“That we may be mutually encouraged by each other’s faith.”
Romans 1:12
Dear Sisters and Brothers in Christ,
At Shrine Mont this past weekend we had a getting-to-know-you activity that involved some of us trying to draw pictures from phrases and others trying to guess phrases from our pictures. This phrase happened to come to me: “Looking for God in all the wrong places.” I tried my best to draw eyes, above a traditional ‘bearded old man’ representation of God, above X-ed out signs for ‘Motel’ and ‘Bar.’ No one could guess that phrase from my drawing. But that phrase kept coming back to me throughout the weekend.
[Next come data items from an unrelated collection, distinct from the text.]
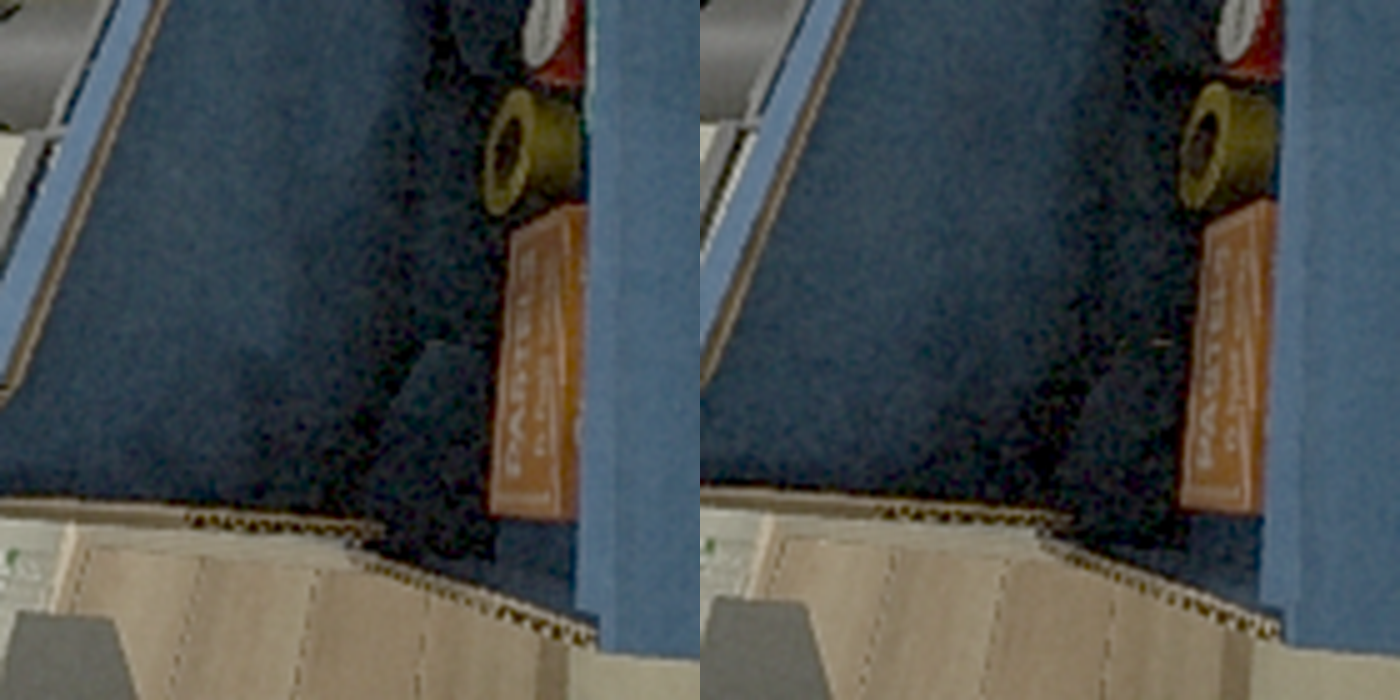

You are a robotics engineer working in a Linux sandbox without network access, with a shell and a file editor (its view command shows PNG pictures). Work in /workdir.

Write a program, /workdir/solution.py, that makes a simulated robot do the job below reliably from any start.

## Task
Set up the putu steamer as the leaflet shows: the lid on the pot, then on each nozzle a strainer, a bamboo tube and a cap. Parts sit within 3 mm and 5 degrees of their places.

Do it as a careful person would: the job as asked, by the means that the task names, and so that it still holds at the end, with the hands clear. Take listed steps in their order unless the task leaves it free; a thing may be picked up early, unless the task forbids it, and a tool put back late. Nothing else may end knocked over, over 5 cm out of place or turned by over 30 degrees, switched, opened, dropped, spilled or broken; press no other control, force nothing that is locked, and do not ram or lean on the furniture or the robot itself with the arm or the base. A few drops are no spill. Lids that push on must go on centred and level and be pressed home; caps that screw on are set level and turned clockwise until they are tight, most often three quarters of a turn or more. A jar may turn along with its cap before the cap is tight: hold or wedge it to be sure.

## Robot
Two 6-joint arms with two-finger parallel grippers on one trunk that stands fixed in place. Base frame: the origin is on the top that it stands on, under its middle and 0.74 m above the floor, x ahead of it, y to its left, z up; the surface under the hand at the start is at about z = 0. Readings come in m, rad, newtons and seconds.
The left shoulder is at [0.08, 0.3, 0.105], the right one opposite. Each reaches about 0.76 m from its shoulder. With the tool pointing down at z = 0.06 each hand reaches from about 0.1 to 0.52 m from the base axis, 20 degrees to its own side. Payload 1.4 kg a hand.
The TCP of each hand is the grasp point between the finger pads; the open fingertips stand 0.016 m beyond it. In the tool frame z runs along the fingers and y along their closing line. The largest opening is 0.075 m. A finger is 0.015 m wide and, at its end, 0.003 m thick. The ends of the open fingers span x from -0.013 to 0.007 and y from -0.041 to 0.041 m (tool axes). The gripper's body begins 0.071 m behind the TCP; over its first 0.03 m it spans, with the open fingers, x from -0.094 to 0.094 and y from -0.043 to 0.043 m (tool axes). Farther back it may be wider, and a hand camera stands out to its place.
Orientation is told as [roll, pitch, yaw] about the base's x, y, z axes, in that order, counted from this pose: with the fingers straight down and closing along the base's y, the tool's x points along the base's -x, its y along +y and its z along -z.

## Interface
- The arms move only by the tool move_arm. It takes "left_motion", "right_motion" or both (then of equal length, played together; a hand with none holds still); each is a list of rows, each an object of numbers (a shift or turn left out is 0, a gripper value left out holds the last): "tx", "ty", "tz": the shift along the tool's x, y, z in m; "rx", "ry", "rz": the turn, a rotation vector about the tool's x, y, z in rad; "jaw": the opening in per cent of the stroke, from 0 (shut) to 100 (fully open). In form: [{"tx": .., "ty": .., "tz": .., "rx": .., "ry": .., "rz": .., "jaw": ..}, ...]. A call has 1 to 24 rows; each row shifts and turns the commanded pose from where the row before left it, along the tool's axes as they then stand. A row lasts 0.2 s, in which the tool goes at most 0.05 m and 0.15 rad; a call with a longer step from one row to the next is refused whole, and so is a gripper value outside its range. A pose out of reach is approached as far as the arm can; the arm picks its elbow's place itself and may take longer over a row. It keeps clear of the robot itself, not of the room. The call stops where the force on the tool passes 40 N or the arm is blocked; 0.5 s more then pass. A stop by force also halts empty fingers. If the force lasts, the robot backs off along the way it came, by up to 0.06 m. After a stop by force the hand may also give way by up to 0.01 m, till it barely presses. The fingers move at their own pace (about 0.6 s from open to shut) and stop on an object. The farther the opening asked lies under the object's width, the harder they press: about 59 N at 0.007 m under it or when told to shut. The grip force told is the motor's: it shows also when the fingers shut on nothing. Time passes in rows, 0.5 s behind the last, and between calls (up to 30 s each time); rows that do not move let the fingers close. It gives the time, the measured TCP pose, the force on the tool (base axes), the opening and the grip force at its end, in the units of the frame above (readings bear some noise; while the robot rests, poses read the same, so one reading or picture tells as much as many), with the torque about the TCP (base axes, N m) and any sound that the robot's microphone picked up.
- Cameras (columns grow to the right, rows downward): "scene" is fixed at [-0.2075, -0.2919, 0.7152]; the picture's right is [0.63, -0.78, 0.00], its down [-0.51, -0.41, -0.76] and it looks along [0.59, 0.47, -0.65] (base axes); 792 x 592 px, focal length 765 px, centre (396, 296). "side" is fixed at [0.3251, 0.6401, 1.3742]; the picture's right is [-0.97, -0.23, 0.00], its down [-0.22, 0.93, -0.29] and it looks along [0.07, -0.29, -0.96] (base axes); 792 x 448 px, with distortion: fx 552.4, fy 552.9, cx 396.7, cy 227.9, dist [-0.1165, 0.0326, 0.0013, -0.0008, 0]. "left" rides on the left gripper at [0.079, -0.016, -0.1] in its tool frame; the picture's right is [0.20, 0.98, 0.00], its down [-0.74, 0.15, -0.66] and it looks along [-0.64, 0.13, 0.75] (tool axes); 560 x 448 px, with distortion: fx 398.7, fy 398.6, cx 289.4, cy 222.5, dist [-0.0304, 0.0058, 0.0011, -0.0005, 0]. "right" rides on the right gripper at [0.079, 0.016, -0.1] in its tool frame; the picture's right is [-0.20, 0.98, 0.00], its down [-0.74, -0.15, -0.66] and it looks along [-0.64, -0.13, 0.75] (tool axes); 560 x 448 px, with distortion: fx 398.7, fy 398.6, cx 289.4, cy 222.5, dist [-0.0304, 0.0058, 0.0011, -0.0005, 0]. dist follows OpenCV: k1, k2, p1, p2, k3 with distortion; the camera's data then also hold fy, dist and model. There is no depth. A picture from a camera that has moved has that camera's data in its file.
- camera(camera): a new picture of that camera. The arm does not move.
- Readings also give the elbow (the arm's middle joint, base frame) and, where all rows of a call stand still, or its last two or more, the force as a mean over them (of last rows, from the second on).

I thought about how “Looking for God in all the wrong places” might well summarize a large portion of the Bible — as humankind’s attempts to find God, and God’s attempts to instruct us where, and where not, to look for God.
I thought about how “Looking for God in all the wrong places” sounds like a variation of the song “Looking for Love in All the Wrong Places.” Remember Johnny Lee and the Urban Cowboy soundtrack? It struck me that looking for God is looking for love. And, ultimately, looking for true, deep, and everlasting love is also looking for God.
I also thought about one typical reaction to spending the weekend away at Shrine Mont. Many times I’ve heard people talk about having ‘mountaintop experiences’ there. Some of us did climb up to the top of North Mountain for our literal mountaintop experience. But that phrase is usually taken figuratively, and refers to Jesus’ Transfiguration on a high mountain, before Peter and James and John, where they see his godly nature revealed as he talks with Moses and Elijah (Matthew 17 and Mark 9). It has come to mean any heightened awareness of the divine. And people do often experience God more deeply in a retreat setting, where they can put behind them the many distractions of life and focus upon spiritual matters.
But is God really any closer to us up there in the mountains? Is God really more accessible when we’re on retreat? Perhaps it is just that we are more receptive to God in those times and places. What if we were to seek to be more receptive to God wherever we happen to be most days of our lives: in our homes, places of work, and where we take our leisure time? Can we, by prayerful imagination, conjure up our own ‘mountaintops’ in the mundane places of our lives? Can we, by attentive mindfulness, place ourselves in a ‘retreat’ frame of mind and heart, whenever we wish?
When our daughter Anna was very young, she was trying to learn the Lord’s Prayer. For any difficult words that she didn’t understand, she substituted familiar ones. That resulted in her praying, “Our Father, who aren’t in heaven….” What a great reminder that God is actually everywhere. What a great reminder that, as Jesus said, “Ask, and it will be given you; search, and you will find; knock, and the door will be opened for you. For everyone who asks receives, and everyone who searches finds, and for everyone who knocks, the door will be opened” (Matthew 7:7-8).